Wednesday, May 15, 2013

THE GOLDEN EGG by Donna Leon

If you're already a Donna Leon fan, all I need to tell you is that the 22nd Commissario Guido Brunetti mystery was published March 26.

If you're not already addicted to the Brunetti books, you can check out a complete, chronological, annotated list of each book in the series here.

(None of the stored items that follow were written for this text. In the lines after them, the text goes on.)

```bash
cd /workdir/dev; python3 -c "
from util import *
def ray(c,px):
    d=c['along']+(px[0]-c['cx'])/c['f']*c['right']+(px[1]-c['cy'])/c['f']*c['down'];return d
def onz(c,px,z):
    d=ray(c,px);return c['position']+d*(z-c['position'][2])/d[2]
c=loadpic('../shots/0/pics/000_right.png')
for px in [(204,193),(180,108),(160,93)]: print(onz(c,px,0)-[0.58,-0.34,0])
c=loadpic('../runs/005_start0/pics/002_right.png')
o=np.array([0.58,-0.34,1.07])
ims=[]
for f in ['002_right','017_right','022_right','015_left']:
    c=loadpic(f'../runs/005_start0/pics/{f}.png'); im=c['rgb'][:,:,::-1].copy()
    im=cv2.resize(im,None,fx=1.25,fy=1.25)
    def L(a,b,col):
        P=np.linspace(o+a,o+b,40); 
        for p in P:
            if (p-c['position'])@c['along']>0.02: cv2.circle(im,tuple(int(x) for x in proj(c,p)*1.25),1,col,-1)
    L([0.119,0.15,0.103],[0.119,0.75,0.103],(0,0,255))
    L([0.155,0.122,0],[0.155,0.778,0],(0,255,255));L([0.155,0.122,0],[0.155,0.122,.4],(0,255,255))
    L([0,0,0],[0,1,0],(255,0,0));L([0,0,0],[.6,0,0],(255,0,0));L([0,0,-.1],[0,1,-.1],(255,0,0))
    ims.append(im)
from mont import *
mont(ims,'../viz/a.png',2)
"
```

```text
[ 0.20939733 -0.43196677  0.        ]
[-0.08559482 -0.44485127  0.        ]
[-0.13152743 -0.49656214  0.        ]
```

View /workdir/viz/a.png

Or you can read a perceptive short review of The Golden Egg in the New York Times's April 5 crime column by Marilyn Stasio. In fact, even if you are a fan, I recommend this review. Stasio highlights the important theme running through this book:
“If the Brunettis had a religion,” Leon tells us, “it was language.” And so this thoughtful policeman is also led to brood over the debasement of language by the politicians and bureaucrats who cynically confuse, misdirect and misinform the public.
In The Golden Egg, language
  • is the basis for hilarious dinner-table games at the Brunetti household.
  • obfuscates the police bribes Brunetti is asked to investigate.
  • is oddly absent from everything connected with the life of the slain dry-cleaner assistant. 
  • becomes an important tool in Brunetti's investigations (should he speak Italian or Veneziano? Will his Neopolitan assistant be able to relate, since she doesn't speak the local dialect?).
Language is also the subject of Brunetti's extended meditation in the closing chapter. Here's a sample:
He drank a glass of wine, left the second one unfinished, drunk with the words that crossed the table, their different meanings, the fact that they indicated time: future and past; that they indicated whether something had been done or was still to do; that they expressed people's feelings: anger was not a blow, regret was not tears. At one point, Paola expressed a wish and used the subjunctive, and Brunetti felt himself close to tears at the beauty of the intellectual complexity of it: she could speak about what was not, could invent an alternative reality.
Language is probably why so many of my friends - many of whom are writers, editors, or publishers, and most of whom love words - are hooked on Leon's mysteries. Language, and food. Brunetti's wife, Paola Falier, seems to have few responsibilities at the university where she teaches English literature; she is nearly always home in time to prepare magnificent meals. Fritto misto. Baked finocchio with rosemary. A salad of carpaccio of red beet, ruccola, and parmigiano. Involtini of chicken breast. Cake with fresh black currants and whipped cream. I can't imagine why Brunetti's Cookbook, aka A Taste of Venice, is no longer in print. Maybe it should have been called, more accurately, Paola Falier's Cookbook.

To be sure, readers of detective fiction don't always appreciate the Guido Brunetti series. Some of the books are police procedurals, while others, like this one, focus almost entirely on Brunetti's deductions. There may be violence, but it is usually offstage. It may take awhile to get to the murder - if indeed a murder has occurred. It's often not too hard to figure out whodunnit. Brunetti's wife and children are as important as his coworkers at the questura. And Leon keeps tossing in Italian words, as I just did, without translating them.

Those are all reasons that I love the series, but I don't want to take you there on false pretenses. If the subjunctive, used correctly over a bowl of risotto, never brings you close to tears, perhaps you should read a different series instead.

P.S. If you hate spoilers, don't pay any attention to this book's title.